Thursday, November 3, 2011

NJ Woman Prosecuted for Facebook ID Theft

Although there’s been a lot of discussion about the potential for criminal prosecutions arising from online impersonation, New Jersey is one of the first states to see an actual prosecution for identity theft on social media. The lucky winner is Dana Thornton, a somewhat unbalanced-seeming 41-year-old woman from Bellville, NJ, who is accused of creating a fake Facebook page to defame her ex-boyfriend.

And defame she did, if the accusations are true: apparently Thornton used photos and personal information about her ex-boyfriend, a narcotics detective from northern New Jersey, to create a Facebook page where she then posted extremely unflattering statements supposedly made by the man himself. For example, the profile proclaimed that the individual in question liked to spend money on prostitutes, had herpes, was “high all the time,” and summed it all up with this sweeping self-indictment: “I’m a sick piece of scum with a gun.” As there’s no leniency for catchy turns of phrase, Thornton faces up to 18 months for fourth-degree identity theft, “for the purpose of obtaining a benefit for himself or another or to injure or defraud another.”

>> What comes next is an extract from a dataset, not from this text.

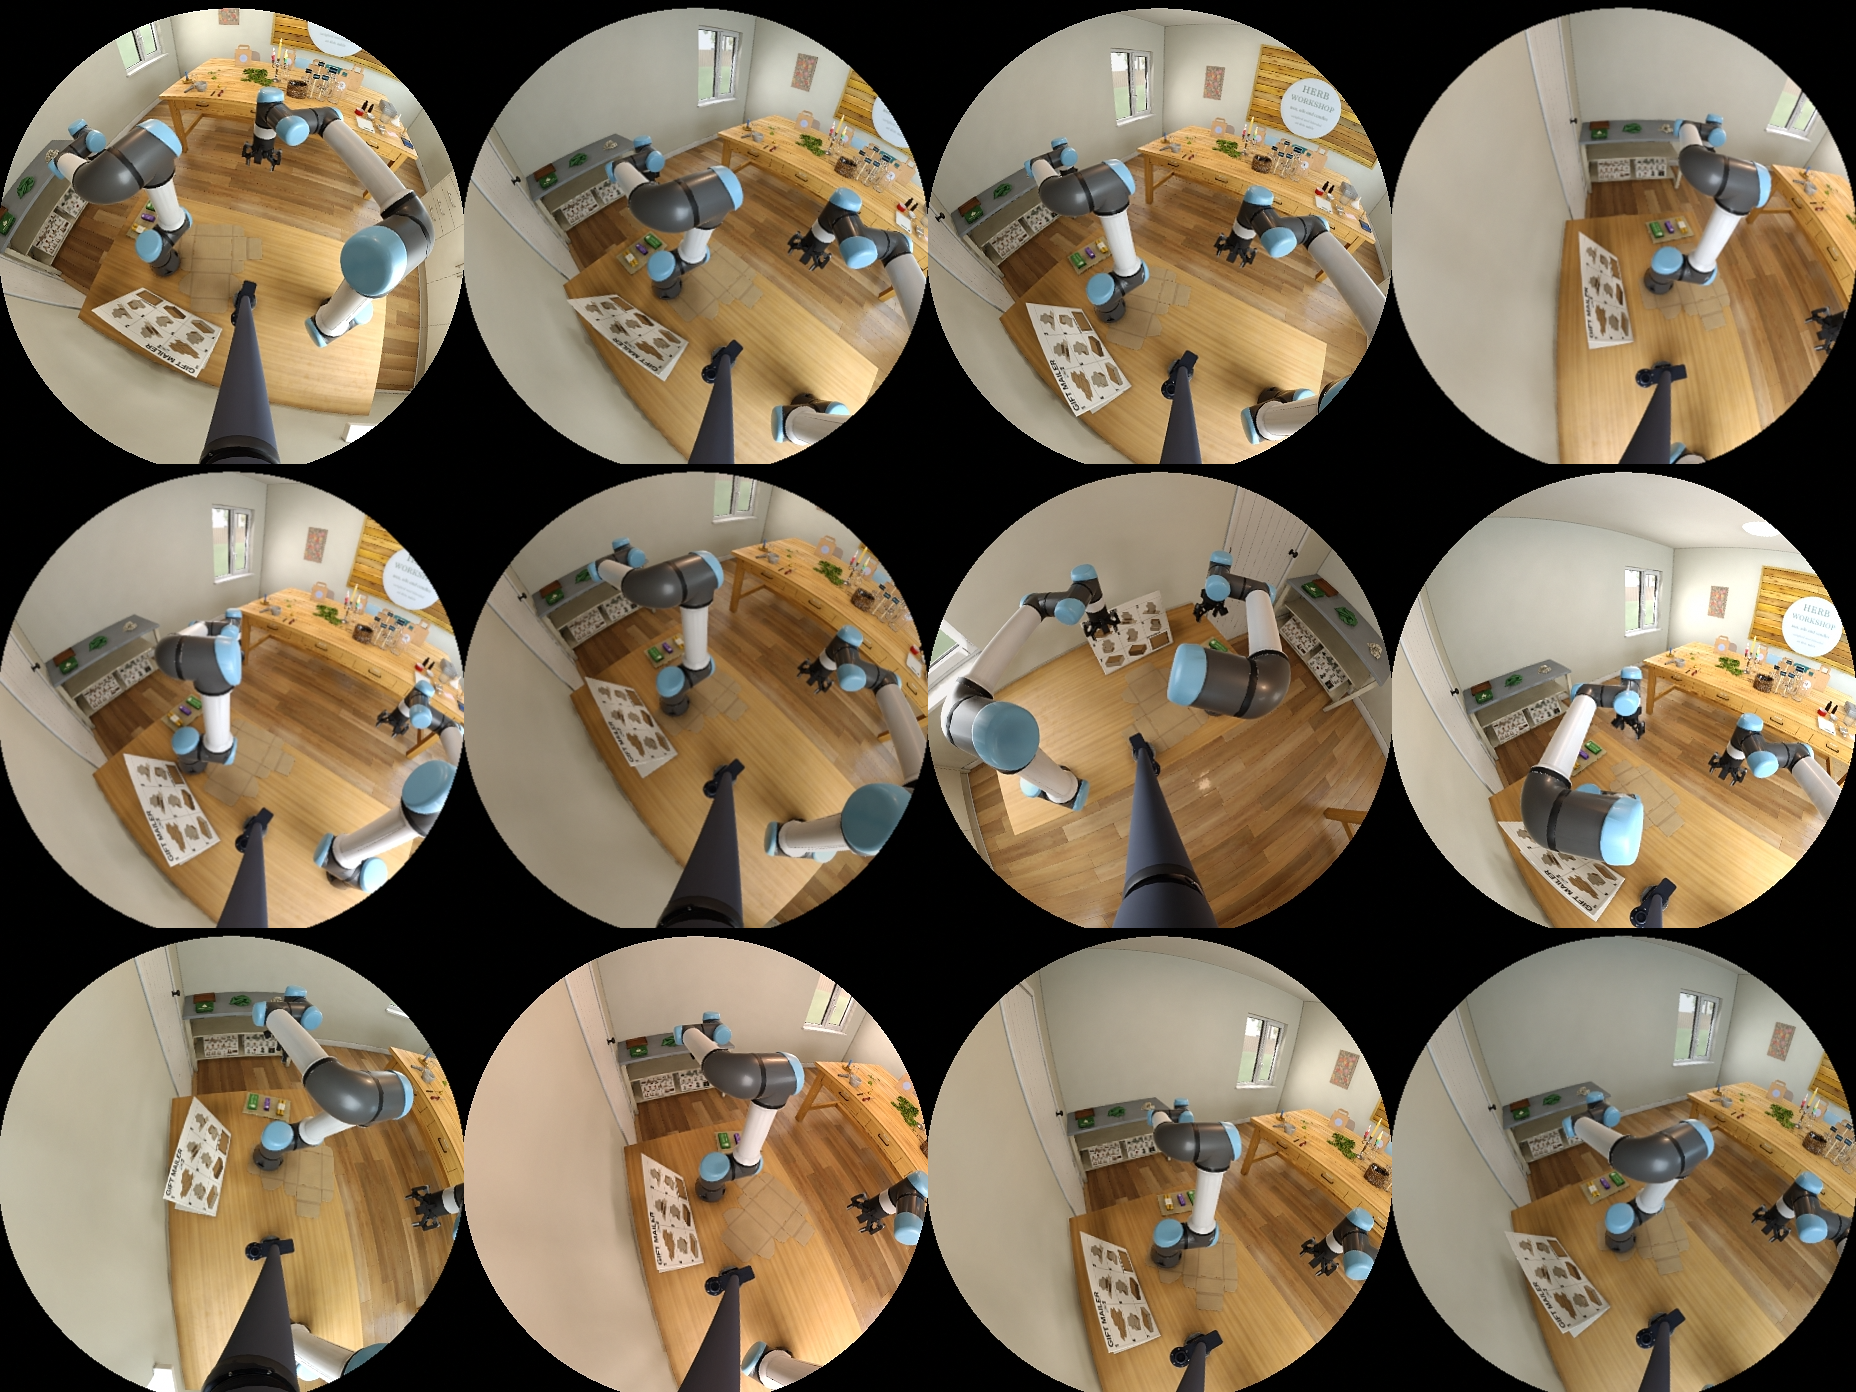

While this might strike the casual observer as just another colorful slice of New Jersey life, the court case is actually important because of a decision already rendered by the court -- specifically, the ruling that the case can proceed under existing identity theft law, even though the statute doesn’t specifically include electronic media as one of the venues where identity theft may occur.

State Superior Court Judge David Ironson brushed off an argument to that effect from Thornton’s lawyer, who said that the case should be dismissed because the statute didn’t mention electronic media. In his ruling Ironson wrote: “The fact that the means of committing the crime are not set forth in the statute doesn't lead to the conclusion that the defendant didn't commit the crime.” The NJ legislature is currently considering amending the identity theft statute to explicitly include electronic media. Currently only New York and California have laws explicitly banning online identity theft.